Ilustrasi masalah mental. (Pixabay)

Orang tua sebagai role model utama juga punya peran penting terhadap pembentukan karakter anak. Intan mencontohkan, orang tua bisa membiasakan diri untuk ‘memperlihatkan’ kebiasaan mereka soal aturan mana yang baik dan benar, mana yang boleh dan tidak boleh dilakukan.

“Kalau saya percaya banget dua karakter ini dipengaruhi oleh pola asuh dalam keluarga, mereka yang terbiasa dibentuk oleh keluarga yang mengikuti aturan, ada tata krama, ada adab, kecenderungannya untuk melanggar aturan di masa dewasa itu tipis. Kecenderungannya, ya!" ujarnya.

Selain itu, faktor lingkungan juga punya andil dalam pembentukan karakter seseorang. Jika seseorang terbiasa hidup atau tinggal di lingkungan yang terbiasa melanggar, maka tak menutup kemungkinan ia akan tumbuh jadi seorang yang tak patuh. 

“Dengan siapa dia bergaul itu menentukan dia menjadi orang yang mengikuti aturan atau orang yang melanggar aturan,” tambah Intan.

Terlepas dari faktor eksternal seperti keluarga dan lingkungan, faktor internal seperti watak ‘bodo amat’ juga bisa jadi alasan mengapa orang masih banyak yang tak patuh aturan. Watak ‘bodo amat’ ini juga yang paling dekat dengan sifat egois.

Menurut Intan, orang yang ‘bodo amat’ ini hanya memikirkan dirinya sendiri dan nggak peduli sama lingkungan sekitar.

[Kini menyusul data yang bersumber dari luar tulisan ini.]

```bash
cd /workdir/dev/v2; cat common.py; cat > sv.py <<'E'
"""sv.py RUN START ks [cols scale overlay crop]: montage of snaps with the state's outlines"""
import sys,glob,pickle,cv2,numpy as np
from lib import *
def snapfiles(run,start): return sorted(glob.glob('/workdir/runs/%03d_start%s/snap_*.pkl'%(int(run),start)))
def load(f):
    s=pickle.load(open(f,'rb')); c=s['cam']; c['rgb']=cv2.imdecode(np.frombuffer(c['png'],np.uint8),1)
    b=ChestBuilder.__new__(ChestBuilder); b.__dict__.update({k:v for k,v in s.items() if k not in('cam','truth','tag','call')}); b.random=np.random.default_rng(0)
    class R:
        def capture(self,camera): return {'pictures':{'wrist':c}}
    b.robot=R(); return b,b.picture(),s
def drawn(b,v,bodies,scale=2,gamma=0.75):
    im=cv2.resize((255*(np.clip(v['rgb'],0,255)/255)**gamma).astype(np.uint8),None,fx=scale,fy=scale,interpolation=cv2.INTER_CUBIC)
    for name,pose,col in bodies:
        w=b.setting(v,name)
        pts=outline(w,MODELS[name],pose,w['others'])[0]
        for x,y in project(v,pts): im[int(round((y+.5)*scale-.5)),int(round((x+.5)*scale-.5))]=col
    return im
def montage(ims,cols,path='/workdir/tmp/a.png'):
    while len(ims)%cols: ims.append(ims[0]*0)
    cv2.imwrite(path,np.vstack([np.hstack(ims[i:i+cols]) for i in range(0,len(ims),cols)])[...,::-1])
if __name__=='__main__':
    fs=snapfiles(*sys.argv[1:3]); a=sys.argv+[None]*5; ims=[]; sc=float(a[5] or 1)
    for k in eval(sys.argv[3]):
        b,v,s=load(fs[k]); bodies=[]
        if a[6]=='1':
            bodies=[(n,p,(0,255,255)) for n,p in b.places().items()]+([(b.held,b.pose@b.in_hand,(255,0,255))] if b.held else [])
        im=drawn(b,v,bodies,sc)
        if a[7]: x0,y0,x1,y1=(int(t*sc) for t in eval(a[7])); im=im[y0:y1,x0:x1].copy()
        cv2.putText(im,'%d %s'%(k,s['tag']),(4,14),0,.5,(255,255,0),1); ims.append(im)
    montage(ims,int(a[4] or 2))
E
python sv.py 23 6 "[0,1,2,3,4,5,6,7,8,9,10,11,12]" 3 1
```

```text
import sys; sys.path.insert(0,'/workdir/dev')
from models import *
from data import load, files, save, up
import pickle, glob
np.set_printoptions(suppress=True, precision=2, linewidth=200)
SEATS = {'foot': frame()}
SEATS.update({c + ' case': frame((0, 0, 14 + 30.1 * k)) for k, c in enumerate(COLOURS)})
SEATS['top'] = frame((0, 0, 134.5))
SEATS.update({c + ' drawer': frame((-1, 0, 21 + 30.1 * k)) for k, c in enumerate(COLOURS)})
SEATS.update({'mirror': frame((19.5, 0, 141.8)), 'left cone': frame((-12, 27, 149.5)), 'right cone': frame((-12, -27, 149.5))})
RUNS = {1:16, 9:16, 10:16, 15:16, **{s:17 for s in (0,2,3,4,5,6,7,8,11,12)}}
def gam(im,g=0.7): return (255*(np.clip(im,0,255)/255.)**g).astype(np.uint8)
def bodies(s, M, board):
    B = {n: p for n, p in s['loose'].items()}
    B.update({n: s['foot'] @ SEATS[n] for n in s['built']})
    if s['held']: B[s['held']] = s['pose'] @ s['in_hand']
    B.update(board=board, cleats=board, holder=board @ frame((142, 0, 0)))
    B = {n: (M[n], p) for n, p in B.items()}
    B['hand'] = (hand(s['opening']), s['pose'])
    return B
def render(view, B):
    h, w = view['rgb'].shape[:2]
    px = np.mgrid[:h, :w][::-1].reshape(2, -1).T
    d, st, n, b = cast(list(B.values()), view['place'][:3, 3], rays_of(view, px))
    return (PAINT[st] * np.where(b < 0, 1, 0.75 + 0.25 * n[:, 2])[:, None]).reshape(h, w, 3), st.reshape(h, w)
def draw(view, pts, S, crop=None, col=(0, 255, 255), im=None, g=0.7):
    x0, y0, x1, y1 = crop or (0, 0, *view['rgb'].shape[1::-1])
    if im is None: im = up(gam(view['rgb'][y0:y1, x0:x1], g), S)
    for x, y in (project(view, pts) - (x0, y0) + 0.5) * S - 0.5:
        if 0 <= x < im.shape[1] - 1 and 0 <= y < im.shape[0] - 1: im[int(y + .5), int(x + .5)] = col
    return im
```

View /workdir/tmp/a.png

"Kalau orang itu karakternya udah bodo amat sama aturan, boro-boro dia mau ikutin peraturan pemerintah, boro-boro dia mau merasakan apa yang dirasakan oleh para tenaga medis sebagai garda terdepan kita saat ini, karena kan yang ada di dalam pikiran dia ini adalah saatnya bagaimana supaya keinginan saya bisa terlaksana," paparnya.

Dia menambahkan, orang yang melanggar ini juga kurang peka dan tak punya rasa empati.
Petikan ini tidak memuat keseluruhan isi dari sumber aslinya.